Francis Drake kehrte als vermögender Mann nach Plymouth zurück. Zum ersten Mal brachte er der Queen Beute mit und erhielt Zugang zum Hof. Allerdings erst einmal nur durch die Hintertür. Drake sollte England den Weg zu den Reichtümern Asiens öffnen. Durch die Magellanstraße am Südende des amerikanischen Kontinents, spanischem Hoheitsgebiet. Im Krisenfall wäre er der Krone entbehrlich. 

Am 19. September 1577 brach er mit 5 Schiffen und rund 160 Männern auf. Seine Weltumseglung der Jahre 1577 bis 1580 war eine Piratenfahrt – die Queen war neben weiteren adligen Investoren stille Teilhaberin an seinem Unternehmen.  Allein die Ladung eines einzigen Schiffes – das Silber der Cacafuego – überstieg im Wert den Einsatz der Investoren. Als Drake nach drei Jahren wieder in Plymouths Hafen einlief, konnten seine adligen Finanziers einen Gewinn von 4000 Prozent verbuchen. Drake füllte die Kassen der Krone– ohne jemals zu einer ernsten Gefahr für sie zu werden. Dazu fehlten ihm der Name und die Unterstützung am Hof. Die Königin setzte ihn mit Vorliebe dort ein, wo er ihr am meisten nutzte: der karibischen See. 1585 hinterließ seine auf 22 Schiffe angewachsene Flotte auf dem großen Raubzug  durch die wichtigsten Häfen der westindischen See eine Spur der Zerstörung. Doch als es 1586 zum offenen Konflikt mit Spanien kam, setzte  ihn Queen Elisabeth nur in der zweiten Reihe ein. In der Schlacht gegen die spanische Armada war Drake Vizeadmiral unter Admiral Lord Howard of Effingham.  

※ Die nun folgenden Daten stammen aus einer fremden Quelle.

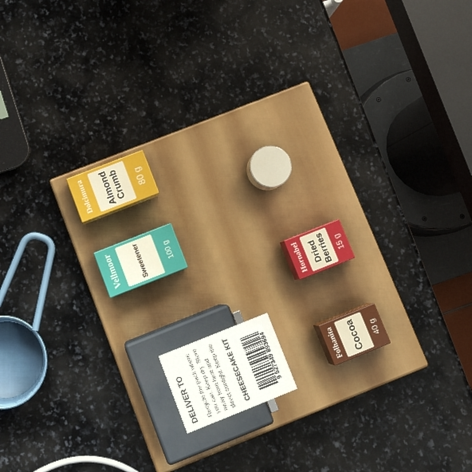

Mit dem Sieg über die spanische Armada stieg England zur Seemacht auf. Piratenmethoden hatten in der offiziellen Politik vorerst ausgedient. Auf See herrschten nun militärischer Korpsgeist und Teambewußtsein. Für beides hatte Drake wenig übrig. Er wäre reich genug gewesen, um ehrenvoll und ruhig sein Leben zu genießen. Besitzer von Mühlen und Ländereien, Bürgermeister, Abgeordneter im Parlament, Privatier in Buckland Abbey, an der Seite einer schönen Frau. Aber es ließ ihm keine Ruhe, dass ihm bisher nie die Kaperung der spanischen Schatzflotte selbst geglückt war.

1596 gelang es ihm, die Queen für ein letztes Unternehmen in der Karibik zu gewinnen. Mit seinem Verwandten John Hawkins brach er auf. Doch auf dieser Reise, die die Krönung seines Kaperlebens sein sollte, wandelte sich Drakes einstige Stärke in Schwäche um. Die Spanier kannten mittlerweile die Taktiken des alten Kaperkapitäns und empfingen ihn gut vorbereitet an jedem Hafen.  Francis Drake war nicht mehr unverwüstlich.   Das Tropenfieber traf dieses Mal nicht nur die Mannschaft. Es traf auch die alten Kapitäne. In den Gewässern vor Puerto Rico starb John Hawkins, in der Bucht von Porto Belo folgte ihm Drake.